Postdoctoral Position available at Institut de Physique du Globe de Paris (IPGP) and synchrotron SOLEIL.
Postdoctoral position available immediately for geochemical investigations of Archean drill cores and modern samples of stromatolites and microbial mats (detail of the proposal below).
Applicants should have a PhD in Earth Sciences (geochemistry, mineralogy, Archean geobiology). A good background in Physics is recommended but not mandatory. This position is funded for one year renewable another year. The candidate will be based part time at IPGP (downtown Paris, 5th district) and part time at SOLEIL, which is located about 1 hour south of Paris by public transportation. IPGP is large and very diverse scientifically with more than 150 faculty members and 150 PhD’s and postdoctorates from various nationalities. SOLEIL is a fully international environment with more than 350 faculty positions and postdocs.
Interested candidates should send via e-mail their c.v. and the names and addresses of three references to:
Prof. Pascal Philippot, Institut de Physique du Globe de Paris,
1 rue Jussieu, 75238 Paris cedex 05, France
Tel : +33 (0)1 8395 7387
For more information contact:
Prof. Pascal Philippot,
Dr. Andrea Somogyi,
Scientist in charge, Nanoscopium beamline, Synchrotron Soleil, L’Orme des Merisiers,
Saint-Aubin -BP 48 91192 GIF-sur-YVETTE CEDEX
Tel: +33 (0)1 6935 9646
Metals as tracers of the evolution of life and oxygen on Earth Paleogeochemical data are mainly interpreted to indicate an anoxic early Earth and a dramatic rise of O2-levels during the second half of the planet’s history (Great Oxidation Event, GOE). The rise of atmospheric O2 is considered to be due to the action of oxygenic photosynthesis carried out by cyanobacteria and possibly triggered by major geodynamic processes. Recently, this standard model has become challenged to varying extent from both geochemistry and biology. Whereas emergent geochemical and biological results suggest that the onset of photosynthetic O2 production and the presence of oxygenated pockets in the environment may pre-date the GOE by several 100 million years, other voices prone the presence of appreciable O2-levels already in the early Archean.

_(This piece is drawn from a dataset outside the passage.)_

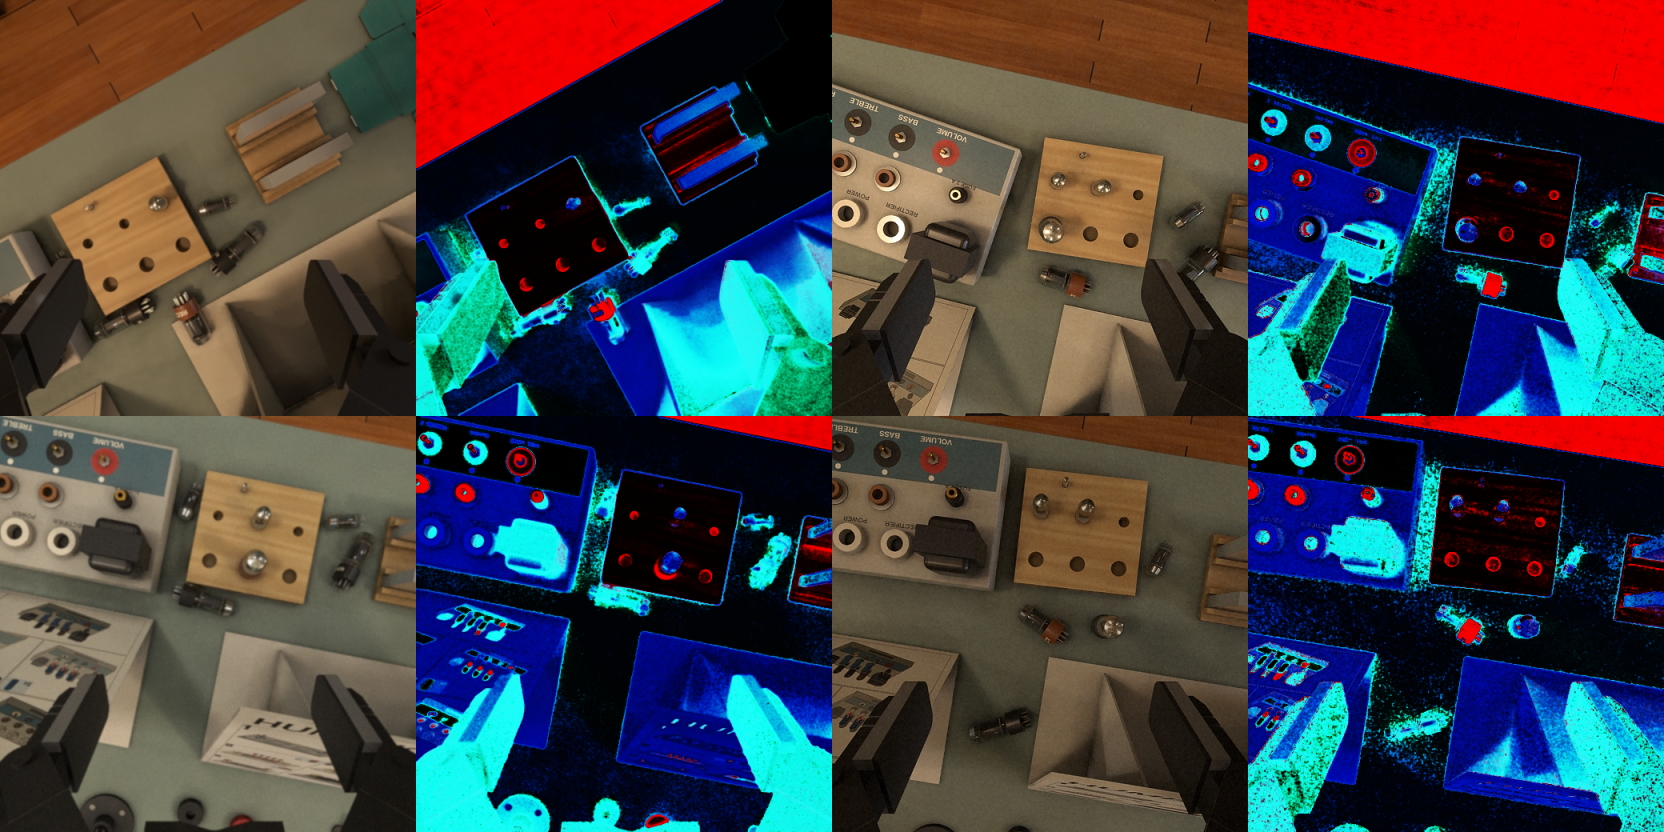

Microbial mats thriving on land, in modern stromatolites or in deep seafloor settings are thought to be ancient relics of past microbial life on early Earth. Organisms that grow in these systems adsorb and concentrate many metallic cations required for growth. Among these, Mo, Ni, Co and W occur as catalytic centers in metal-activated enzymes that are used only in specific types of metabolism.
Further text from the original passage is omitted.